To validate our result, superresolved hot spot at different time delays were also calculated and localized on the SEM image by the common code: deconSTORM [36]. The movie clip (see Visualization 2) shows the trajectory of a full cycle of scan which is highly repeatable and coincides with the trace of centroids calculated previously by single emitter based Gaussian fitting method. The range of superlocalization, shown as a density spot in Fig. 5(c), was generated by accumulating the registered signals on each pixel of the EMCCD. It should be noted that at each time delay, the dwell time for integration is 400 ms which is much quicker compared to current single molecule Raman technique [37] and can be further improved to video rate in the future. The elliptical spot follows the shape of the identified metallic interstice, and the range of superlocalization is estimated to be ~60 nm (by the length of the major axis of the elliptical spot) which is very useful for single molecule sensing, spectroscopy, and manipulation combining plasmonic hot spot steering capability presented in this study.

6. Conclusion

We developed a practical technique to sieve, localize, and steer plasmonic hot spots along single morphological nano-interstice on percolated metallic films. Based on spatial-temporally superresolved FWM trace, the peak and centroid position of the FWM hot spot can be determined with accuracy as high as ~20 nm, far beyond the one photon diffraction limit. The femtosecond chirp-manipulated multi-wavelength FWM also allows one to steer the plasmonic hot spot, which provides an as-yet unused switching mechanism to separate overlapped images of closely located emitters. Combining with existing superresolution algorithms, the present method enables the realization and verification of label-free multi-color superlocalization of plasmons within the range of 60 nm.
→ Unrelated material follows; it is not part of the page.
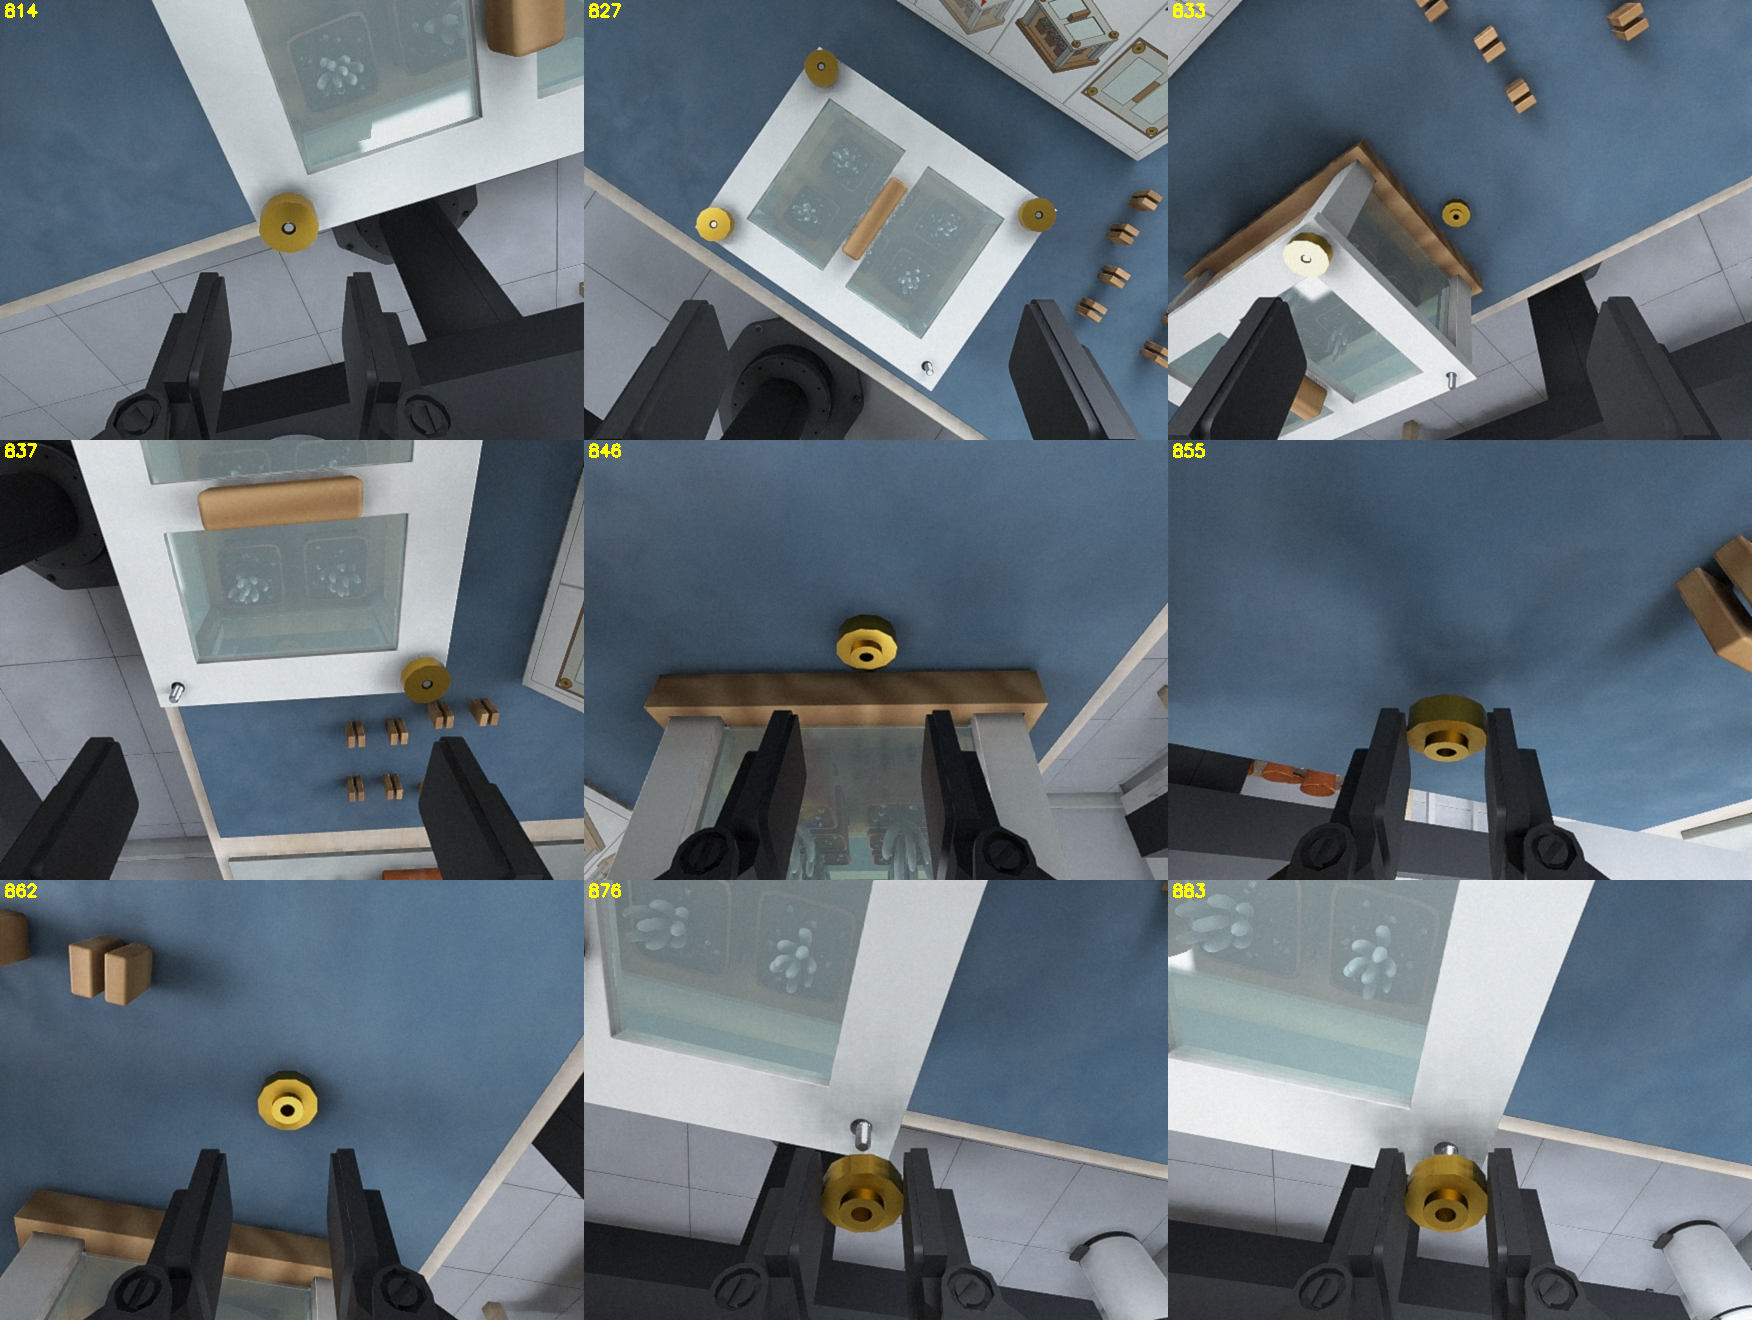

Overall, this result offers exotic advantages over existing superresolution techniques [38–41] in terms of the accessible wavelength and the acquisition time, and may be applied to investigate plasmonic nanostructured substrate for molecule monitoring, manipulation, sub-cellular bioscience, and quantum plasmonics.

Appendix A Setup for FWM spectroscopy and superlocalization imaging

The home-built setup for femtosecond chirp-manipulated four wave mixing (FWM) experiment was detailed in Fig. 6.

 

Fig. 6 Setup for multi-wavelength FWM spectroscopy and superlocalization imaging.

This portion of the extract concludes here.